Windmill in Harpley, Norfolk, England

Harpley Windmill is a tower mill at Harpley, Norfolk, United Kingdom. It was built in 1832, replacing an earlier post mill. The mill worked by wind until 1921, and then by engine. Used as an observation post during World War II, it was converted to a holiday home in 2016. The mill is a Grade II listed building.

==History==
The first mill on the site was a post mill. It was standing in 1790 when miller William Brooke made a will. Brooke died in 1792. He was followed by William Catton until 1803, then Edward Barber.

The post mill was replaced by a tower mill in 1832, evidenced by the windshaft bearing that date. Millers were William Norman (1836-43), followed by his son William (1843-83). A steam engine had been installed as auxiliary power by 1858. On 28 February 1860, the mill was severely damaged in a storm. William John Norman inherited the mill in 1883, working it until 1916. On 2 June 1889, the mill lost a sail in a thunderstorm. At this time, the mill was still being worked on Common sails. The last miller was Harry Howes.

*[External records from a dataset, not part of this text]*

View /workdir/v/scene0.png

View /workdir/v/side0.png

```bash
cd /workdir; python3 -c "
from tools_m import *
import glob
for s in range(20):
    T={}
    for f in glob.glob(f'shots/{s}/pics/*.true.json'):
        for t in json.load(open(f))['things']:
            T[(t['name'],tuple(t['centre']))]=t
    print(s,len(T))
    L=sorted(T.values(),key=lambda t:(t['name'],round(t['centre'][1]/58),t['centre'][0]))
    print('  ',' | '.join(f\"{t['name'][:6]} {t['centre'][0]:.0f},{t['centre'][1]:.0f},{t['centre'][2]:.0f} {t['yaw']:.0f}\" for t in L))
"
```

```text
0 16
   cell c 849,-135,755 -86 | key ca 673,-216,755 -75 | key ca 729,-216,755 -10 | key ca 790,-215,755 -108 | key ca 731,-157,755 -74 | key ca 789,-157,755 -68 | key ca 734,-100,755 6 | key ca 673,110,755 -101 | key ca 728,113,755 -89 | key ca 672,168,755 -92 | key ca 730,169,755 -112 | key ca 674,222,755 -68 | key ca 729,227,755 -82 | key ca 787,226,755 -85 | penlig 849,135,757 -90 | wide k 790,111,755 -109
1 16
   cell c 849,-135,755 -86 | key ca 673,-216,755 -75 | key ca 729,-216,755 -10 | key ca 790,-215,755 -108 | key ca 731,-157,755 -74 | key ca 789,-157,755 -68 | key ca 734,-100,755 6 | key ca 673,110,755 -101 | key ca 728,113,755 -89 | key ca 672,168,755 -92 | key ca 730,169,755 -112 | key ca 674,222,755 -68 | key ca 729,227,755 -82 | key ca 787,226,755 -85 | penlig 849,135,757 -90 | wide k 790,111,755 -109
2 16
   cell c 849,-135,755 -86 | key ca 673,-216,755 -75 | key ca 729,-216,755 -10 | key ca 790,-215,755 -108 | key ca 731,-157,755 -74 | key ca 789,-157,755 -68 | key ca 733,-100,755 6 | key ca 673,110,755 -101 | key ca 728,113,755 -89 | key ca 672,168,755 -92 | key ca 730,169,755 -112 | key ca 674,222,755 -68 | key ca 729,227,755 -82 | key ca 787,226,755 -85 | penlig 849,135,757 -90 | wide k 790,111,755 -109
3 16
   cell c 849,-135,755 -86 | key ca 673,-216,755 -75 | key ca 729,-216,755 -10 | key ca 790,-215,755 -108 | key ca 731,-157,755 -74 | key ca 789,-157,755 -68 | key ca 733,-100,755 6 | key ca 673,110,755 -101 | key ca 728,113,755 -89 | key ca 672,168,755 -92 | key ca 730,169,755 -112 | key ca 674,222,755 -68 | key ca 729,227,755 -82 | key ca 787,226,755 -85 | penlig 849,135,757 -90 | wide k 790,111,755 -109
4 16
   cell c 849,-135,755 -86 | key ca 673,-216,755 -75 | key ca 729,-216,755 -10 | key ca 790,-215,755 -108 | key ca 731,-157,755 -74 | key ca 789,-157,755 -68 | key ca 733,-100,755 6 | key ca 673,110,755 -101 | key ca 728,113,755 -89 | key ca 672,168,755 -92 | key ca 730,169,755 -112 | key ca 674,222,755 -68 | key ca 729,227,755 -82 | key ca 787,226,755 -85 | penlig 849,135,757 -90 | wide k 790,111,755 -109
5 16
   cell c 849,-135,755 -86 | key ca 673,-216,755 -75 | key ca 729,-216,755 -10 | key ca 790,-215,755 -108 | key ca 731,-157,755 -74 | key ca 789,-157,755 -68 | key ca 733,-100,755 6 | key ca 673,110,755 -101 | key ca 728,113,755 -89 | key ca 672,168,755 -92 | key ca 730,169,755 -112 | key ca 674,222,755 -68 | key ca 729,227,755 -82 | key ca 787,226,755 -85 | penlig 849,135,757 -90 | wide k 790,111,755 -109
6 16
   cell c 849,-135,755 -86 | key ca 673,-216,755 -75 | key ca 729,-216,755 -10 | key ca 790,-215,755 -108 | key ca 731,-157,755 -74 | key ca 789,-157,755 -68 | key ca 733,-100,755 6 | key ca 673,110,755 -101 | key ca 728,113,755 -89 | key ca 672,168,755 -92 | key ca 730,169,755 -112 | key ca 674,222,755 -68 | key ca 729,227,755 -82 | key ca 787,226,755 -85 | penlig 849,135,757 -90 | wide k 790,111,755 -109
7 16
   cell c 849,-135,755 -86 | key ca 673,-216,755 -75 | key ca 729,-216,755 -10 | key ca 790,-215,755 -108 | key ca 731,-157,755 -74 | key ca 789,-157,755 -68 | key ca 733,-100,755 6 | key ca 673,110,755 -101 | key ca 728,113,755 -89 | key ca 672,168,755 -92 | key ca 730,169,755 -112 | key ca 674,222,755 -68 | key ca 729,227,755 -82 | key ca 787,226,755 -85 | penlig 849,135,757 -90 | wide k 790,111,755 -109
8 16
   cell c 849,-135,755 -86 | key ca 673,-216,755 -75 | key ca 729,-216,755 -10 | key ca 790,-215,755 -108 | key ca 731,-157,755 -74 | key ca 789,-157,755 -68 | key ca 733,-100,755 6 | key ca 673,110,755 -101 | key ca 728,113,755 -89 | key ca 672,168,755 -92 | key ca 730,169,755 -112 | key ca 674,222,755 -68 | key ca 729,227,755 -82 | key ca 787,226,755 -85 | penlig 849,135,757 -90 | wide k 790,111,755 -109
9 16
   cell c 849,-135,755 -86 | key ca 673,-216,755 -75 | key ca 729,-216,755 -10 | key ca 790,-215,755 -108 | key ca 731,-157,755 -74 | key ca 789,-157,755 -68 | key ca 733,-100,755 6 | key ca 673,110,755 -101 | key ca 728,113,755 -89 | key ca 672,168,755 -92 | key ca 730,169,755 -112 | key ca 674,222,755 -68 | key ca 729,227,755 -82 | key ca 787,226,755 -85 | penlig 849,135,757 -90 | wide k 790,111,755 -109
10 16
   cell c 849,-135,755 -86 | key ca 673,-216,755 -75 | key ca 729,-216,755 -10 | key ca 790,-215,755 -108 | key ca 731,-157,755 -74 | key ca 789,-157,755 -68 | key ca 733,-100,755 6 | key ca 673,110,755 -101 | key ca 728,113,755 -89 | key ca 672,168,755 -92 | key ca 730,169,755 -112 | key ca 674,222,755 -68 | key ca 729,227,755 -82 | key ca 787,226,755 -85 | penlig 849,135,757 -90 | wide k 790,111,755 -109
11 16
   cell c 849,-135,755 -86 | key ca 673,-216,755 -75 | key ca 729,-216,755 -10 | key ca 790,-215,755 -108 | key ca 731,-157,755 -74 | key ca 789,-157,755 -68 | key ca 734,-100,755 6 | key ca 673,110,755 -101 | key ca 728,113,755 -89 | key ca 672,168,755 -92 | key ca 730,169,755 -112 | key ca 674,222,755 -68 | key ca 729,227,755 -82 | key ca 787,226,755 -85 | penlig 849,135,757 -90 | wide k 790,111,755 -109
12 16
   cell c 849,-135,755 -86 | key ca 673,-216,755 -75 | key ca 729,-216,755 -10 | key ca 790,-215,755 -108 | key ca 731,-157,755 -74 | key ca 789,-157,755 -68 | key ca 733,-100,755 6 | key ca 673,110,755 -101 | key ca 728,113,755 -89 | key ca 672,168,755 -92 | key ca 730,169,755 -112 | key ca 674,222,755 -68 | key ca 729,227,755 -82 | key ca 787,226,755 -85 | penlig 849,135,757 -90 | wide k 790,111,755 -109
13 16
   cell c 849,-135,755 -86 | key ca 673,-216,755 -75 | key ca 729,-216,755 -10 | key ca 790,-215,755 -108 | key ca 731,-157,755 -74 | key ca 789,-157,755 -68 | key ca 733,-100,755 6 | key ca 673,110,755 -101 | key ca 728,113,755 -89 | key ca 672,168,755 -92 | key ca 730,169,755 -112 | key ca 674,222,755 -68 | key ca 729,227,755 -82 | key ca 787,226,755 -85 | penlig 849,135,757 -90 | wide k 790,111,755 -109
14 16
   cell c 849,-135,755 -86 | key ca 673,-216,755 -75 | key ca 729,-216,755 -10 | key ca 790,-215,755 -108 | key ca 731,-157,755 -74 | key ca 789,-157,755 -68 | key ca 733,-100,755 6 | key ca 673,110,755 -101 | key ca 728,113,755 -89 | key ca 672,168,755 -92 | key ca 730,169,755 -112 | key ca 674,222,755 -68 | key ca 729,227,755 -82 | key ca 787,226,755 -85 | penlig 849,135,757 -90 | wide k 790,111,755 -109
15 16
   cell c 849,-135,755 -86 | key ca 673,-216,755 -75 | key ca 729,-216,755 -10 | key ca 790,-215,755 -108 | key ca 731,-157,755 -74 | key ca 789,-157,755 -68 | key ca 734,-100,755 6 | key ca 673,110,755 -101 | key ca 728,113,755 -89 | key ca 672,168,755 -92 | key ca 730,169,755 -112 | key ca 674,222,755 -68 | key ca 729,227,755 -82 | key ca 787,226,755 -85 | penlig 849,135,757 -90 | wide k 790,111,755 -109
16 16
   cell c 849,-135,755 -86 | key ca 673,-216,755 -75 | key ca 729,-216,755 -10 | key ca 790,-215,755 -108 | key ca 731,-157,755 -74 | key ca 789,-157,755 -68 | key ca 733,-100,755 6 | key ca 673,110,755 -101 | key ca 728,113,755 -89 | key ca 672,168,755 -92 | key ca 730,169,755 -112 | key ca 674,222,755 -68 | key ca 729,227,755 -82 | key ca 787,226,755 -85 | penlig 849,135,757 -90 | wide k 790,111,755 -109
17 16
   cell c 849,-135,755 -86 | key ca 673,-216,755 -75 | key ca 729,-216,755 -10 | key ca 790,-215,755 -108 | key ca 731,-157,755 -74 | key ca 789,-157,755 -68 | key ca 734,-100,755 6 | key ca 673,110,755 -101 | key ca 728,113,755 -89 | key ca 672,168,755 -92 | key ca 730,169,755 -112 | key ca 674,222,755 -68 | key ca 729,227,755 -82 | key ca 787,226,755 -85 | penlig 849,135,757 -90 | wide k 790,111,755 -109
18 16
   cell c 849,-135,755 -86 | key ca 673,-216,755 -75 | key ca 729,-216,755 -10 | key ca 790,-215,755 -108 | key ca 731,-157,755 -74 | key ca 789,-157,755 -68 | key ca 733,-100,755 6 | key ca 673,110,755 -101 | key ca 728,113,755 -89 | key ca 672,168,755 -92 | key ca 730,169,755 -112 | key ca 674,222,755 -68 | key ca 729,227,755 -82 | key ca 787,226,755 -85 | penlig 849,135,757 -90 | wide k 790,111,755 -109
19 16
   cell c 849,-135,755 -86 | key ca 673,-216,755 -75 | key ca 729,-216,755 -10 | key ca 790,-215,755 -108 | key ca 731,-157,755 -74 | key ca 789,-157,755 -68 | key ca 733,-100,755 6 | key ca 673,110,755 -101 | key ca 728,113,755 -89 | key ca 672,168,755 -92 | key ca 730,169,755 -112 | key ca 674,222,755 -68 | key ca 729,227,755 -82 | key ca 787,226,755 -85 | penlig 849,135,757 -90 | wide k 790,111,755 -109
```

The mill was tailwinded in March 1921 and was thereafter worked by oil engine. By 1926, the mill had only two sails and the fantail was missing.

The mill had lost its cap and sails by 1937. It was used by the Home Guard during World War II. It was probably at this date that an external metal ladder was fitted to the mill. The mill was listed as Grade II on 13 April 1987. The tower was reduced in height by 3 ft in 2014. It was converted to a holiday home in 2016.

==Description==
Harpley Windmill is a six storey tower mill, with a stage at the second floor level. It had an eight-sided ogee cap with a gallery and petticoat. Latterly, four double Patent sails were carried on a cast-iron windshaft, cast by King's Lynn ironfounder Aikman in 1832. The sails had eight bays. Seven of three shutters and the outermost bay having two. The sails rotated clockwise. The mill had a cast iron upright shaft.The 7 ft 6 in diameter great spur wheel drove three pairs of millstones, which were driven overdrift. One pair of French burr stones was 4 ft 0 in diameter, another was 4 ft 6 in diameter. The stone nuts were 18 in diameter.